Les compétences d’interaction, écoute et de spontanéité sont prises en compte dès le niveau B2 et encore davantage au niveau C1 du Cles (Certificat de compétences en langues de l’enseignement supérieur), signale celle qui est aussi directrice adjointe de la coordination nationale du Cles.

À l’Université Bordeaux-Montaigne, elle donne un cours de « géopolitique des langues ». L’idée derrière, c’est de ne jamais dissocier l’apprentissage des langues des réalités culturelles et géopolitiques. « Apprendre une langue, ce n’est pas seulement maîtriser sa grammaire et son vocabulaire, c’est aussi comprendre le monde dans lequel elle s’exprime », affirme Sabine Tinchant.

Ces compétences culturelles s’enseignent en cours, mais pas seulement. « Il y a aussi tout ce qui relève de l’informel : les échanges culturels, les voyages, les médias, les rencontres. Les réseaux sociaux, les films, les journaux, les podcasts, les plateformes de streaming, tout cela offre un accès direct à d’autres univers linguistiques, ce qui était impensable il y a trente ans ». Elle cite encore les VIE, les stages à l’international et les années de césure.

Marie-Laure Collet ajoute que le préalable à la maîtrise des langues étrangères est celle de la langue française. « On a aujourd’hui, en France, un vrai problème de maîtrise de la langue française. À l’APEC, nous travaillons beaucoup sur l’insertion des jeunes diplômés, notamment ceux issus des quartiers prioritaires de la politique de la ville. Ce sont pourtant des jeunes qui ont appris un métier, parfois avec un Bac + 5, mais qui peinent à bien manier la langue, ce qui les fragilise dans leur insertion professionnelle. C’est un sujet sensible, mais fondamental ».

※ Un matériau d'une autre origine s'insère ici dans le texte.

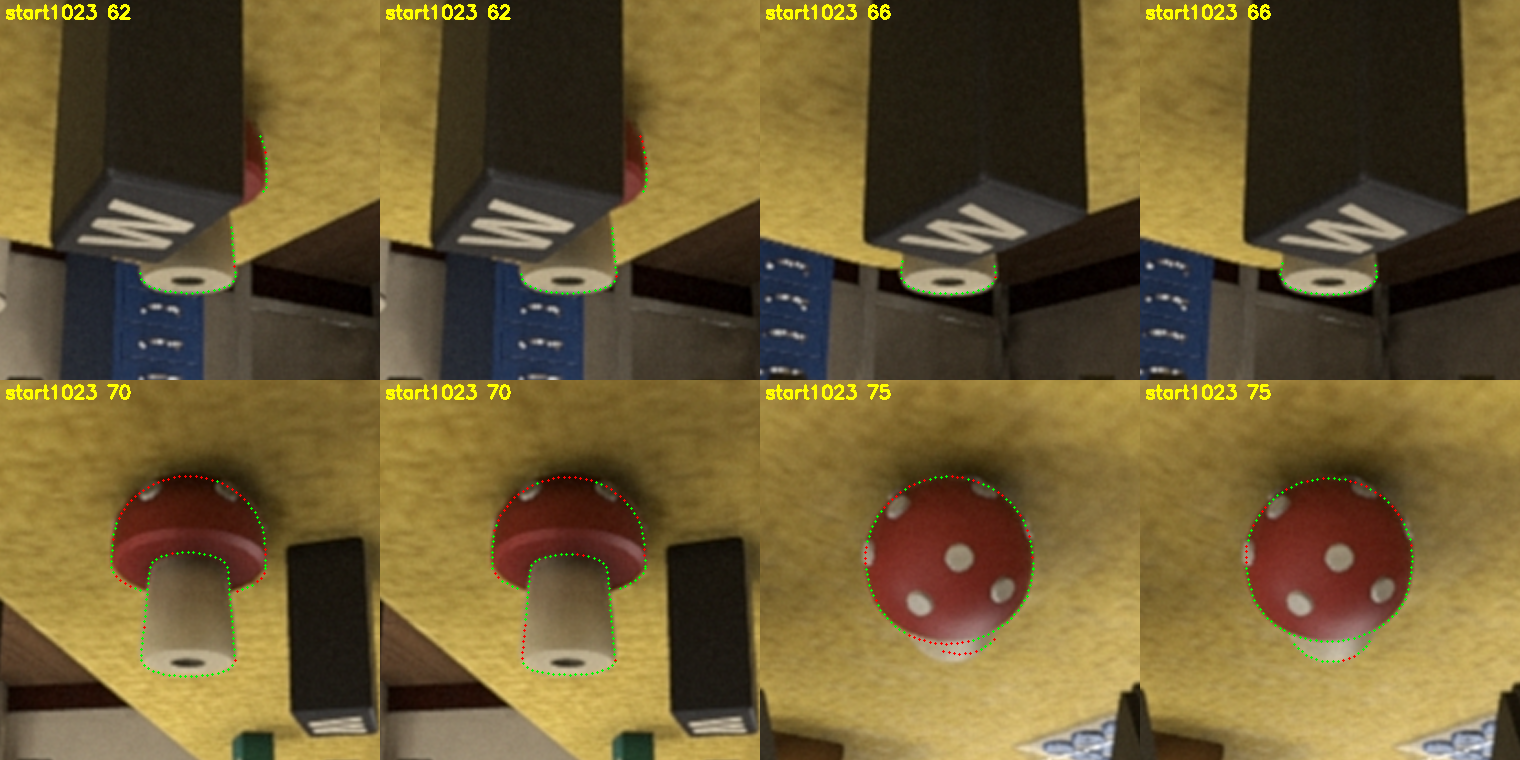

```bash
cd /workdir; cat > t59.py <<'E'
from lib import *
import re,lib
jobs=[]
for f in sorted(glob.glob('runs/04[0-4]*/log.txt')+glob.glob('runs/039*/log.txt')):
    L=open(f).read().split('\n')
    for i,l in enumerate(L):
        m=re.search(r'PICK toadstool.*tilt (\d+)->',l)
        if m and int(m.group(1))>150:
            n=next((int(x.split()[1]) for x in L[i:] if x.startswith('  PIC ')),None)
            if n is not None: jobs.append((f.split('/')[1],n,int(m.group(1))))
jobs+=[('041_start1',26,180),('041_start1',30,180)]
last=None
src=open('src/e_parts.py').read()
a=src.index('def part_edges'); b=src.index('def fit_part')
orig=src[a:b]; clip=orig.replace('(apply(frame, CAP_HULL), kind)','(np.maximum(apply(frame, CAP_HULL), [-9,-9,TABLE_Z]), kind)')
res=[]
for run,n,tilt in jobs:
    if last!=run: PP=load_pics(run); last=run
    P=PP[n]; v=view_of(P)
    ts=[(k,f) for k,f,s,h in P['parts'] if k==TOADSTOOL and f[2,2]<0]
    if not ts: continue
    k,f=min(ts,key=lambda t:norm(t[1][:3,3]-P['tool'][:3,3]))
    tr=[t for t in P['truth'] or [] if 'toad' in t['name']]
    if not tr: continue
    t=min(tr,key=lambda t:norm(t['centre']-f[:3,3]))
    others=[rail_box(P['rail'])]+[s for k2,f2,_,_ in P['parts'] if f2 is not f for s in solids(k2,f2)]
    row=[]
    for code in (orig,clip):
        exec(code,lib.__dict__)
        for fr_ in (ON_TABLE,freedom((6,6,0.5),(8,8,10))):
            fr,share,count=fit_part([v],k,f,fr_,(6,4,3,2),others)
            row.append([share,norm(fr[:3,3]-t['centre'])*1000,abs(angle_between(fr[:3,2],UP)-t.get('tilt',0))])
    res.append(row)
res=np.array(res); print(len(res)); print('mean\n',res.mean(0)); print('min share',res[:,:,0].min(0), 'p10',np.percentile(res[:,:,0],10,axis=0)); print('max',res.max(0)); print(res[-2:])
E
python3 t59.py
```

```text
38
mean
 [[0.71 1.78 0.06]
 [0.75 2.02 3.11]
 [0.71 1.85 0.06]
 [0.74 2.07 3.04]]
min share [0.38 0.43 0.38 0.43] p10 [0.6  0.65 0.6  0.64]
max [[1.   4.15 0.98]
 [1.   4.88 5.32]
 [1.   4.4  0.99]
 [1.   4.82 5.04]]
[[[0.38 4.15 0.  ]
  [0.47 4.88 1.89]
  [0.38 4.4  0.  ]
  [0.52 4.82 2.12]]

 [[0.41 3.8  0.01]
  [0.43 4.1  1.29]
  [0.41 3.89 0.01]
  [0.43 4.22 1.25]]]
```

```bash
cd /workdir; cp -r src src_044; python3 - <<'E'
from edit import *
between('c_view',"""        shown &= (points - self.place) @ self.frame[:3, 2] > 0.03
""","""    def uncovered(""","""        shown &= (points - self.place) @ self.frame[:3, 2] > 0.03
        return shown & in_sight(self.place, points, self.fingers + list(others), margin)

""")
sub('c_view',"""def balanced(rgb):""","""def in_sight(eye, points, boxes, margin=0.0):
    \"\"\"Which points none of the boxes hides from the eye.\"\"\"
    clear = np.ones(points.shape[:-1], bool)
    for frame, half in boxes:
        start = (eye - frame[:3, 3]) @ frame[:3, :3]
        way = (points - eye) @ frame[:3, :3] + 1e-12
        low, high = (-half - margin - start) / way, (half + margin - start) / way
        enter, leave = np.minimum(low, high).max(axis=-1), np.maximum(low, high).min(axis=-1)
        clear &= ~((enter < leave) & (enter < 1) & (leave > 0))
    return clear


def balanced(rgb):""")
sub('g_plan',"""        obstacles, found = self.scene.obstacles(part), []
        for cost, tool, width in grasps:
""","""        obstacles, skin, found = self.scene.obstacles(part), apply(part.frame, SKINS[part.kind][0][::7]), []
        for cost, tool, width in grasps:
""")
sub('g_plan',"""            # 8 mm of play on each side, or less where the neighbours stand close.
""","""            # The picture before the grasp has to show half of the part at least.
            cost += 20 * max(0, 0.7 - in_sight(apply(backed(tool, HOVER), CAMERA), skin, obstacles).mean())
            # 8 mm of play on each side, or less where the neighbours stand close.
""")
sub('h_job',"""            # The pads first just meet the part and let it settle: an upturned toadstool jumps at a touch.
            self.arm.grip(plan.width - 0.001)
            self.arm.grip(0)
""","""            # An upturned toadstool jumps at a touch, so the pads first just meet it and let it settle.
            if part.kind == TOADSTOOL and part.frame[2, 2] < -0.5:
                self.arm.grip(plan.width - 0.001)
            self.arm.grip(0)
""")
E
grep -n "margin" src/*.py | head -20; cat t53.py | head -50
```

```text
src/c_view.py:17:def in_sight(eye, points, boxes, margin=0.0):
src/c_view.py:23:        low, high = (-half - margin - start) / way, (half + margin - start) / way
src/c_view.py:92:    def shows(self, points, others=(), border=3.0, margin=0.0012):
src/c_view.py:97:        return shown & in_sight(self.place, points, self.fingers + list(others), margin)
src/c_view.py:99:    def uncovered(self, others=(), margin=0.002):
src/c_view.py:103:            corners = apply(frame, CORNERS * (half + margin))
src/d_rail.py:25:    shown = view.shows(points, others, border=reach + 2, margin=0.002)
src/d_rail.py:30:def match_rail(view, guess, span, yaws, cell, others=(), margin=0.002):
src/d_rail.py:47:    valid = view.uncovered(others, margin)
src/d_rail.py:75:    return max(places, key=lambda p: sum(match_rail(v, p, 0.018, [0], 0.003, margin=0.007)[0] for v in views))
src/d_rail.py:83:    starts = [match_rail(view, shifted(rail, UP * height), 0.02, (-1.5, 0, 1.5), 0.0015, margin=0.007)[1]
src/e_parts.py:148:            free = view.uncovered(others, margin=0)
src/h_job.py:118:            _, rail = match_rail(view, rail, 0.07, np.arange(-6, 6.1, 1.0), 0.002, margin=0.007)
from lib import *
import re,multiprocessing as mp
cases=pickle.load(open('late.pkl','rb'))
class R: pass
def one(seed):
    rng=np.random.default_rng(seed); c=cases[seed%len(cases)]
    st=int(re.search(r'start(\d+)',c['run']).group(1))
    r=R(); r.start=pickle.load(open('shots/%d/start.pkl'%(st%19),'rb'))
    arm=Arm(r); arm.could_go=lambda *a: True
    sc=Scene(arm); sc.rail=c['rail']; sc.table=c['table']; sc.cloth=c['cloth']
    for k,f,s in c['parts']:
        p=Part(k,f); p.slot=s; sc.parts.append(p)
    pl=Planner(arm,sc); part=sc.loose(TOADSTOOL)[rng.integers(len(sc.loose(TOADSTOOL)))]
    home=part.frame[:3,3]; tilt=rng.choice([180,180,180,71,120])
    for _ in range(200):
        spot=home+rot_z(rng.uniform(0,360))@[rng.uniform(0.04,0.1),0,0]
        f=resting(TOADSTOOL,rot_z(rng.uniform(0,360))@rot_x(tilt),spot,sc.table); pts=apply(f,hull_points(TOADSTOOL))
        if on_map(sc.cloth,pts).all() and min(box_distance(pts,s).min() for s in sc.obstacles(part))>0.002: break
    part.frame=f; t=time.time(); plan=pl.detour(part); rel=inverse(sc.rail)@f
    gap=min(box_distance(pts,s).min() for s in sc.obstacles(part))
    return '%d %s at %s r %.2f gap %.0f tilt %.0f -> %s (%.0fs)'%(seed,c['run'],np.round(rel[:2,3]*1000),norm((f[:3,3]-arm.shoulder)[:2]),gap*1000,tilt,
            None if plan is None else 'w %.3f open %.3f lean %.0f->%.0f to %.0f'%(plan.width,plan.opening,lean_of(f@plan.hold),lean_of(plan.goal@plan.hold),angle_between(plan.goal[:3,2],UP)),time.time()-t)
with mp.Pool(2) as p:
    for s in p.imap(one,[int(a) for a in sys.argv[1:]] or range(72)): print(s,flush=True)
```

Sabine Tinchant rebondit en soulignant que la confiance en soi pour s’exprimer en français est un élément essentiel pour les langues étrangères. «  C’est elle qui permet de s’exprimer, aussi bien en face-à-face qu’au téléphone, où l’on ne dispose pas du soutien du regard, des gestes ou du contexte visuel. Il faut se sentir suffisamment à l’aise dans la langue pour oser parler ».

La nécessité d’une certification pour attester de la compétence plurilingue

Comment savoir, pour une entreprise, qu’un étudiant maîtrise toutes ces compétences linguistiques, au-delà des simples connaissances de vocabulaire et de grammaire ? Pour Sabine Tinchant, une certification comme le Cles est l’assurance que son détenteur maîtrise les quatre compétences : compréhension orale, compréhension écrite, production écrite et interaction orale.

Marie-Laure Collet estime urgent de « remettre de l’ordre » dans le monde des certifications : « Aujourd’hui, c’est un marché. On voit des logos partout, des labels dans tous les sens, sans toujours savoir ce qu’ils recouvrent. Il faut redonner du sens à la certification, l’adapter aux attendus du XXIe siècle, et ne pas la réduire à un outil marketing ou à une gratification symbolique ».

D’après elle, « il n’y a pas photo entre le Cles et certaines certifications standardisées, qui ne mesurent pas la capacité à interagir, à écouter, à comprendre des nuances. Dire “j’ai eu 890 à tel test” ne veut pas dire qu’on sait parler ou qu’on sait communiquer. Le Cles, lui, évalue la pratique vivante de la langue ».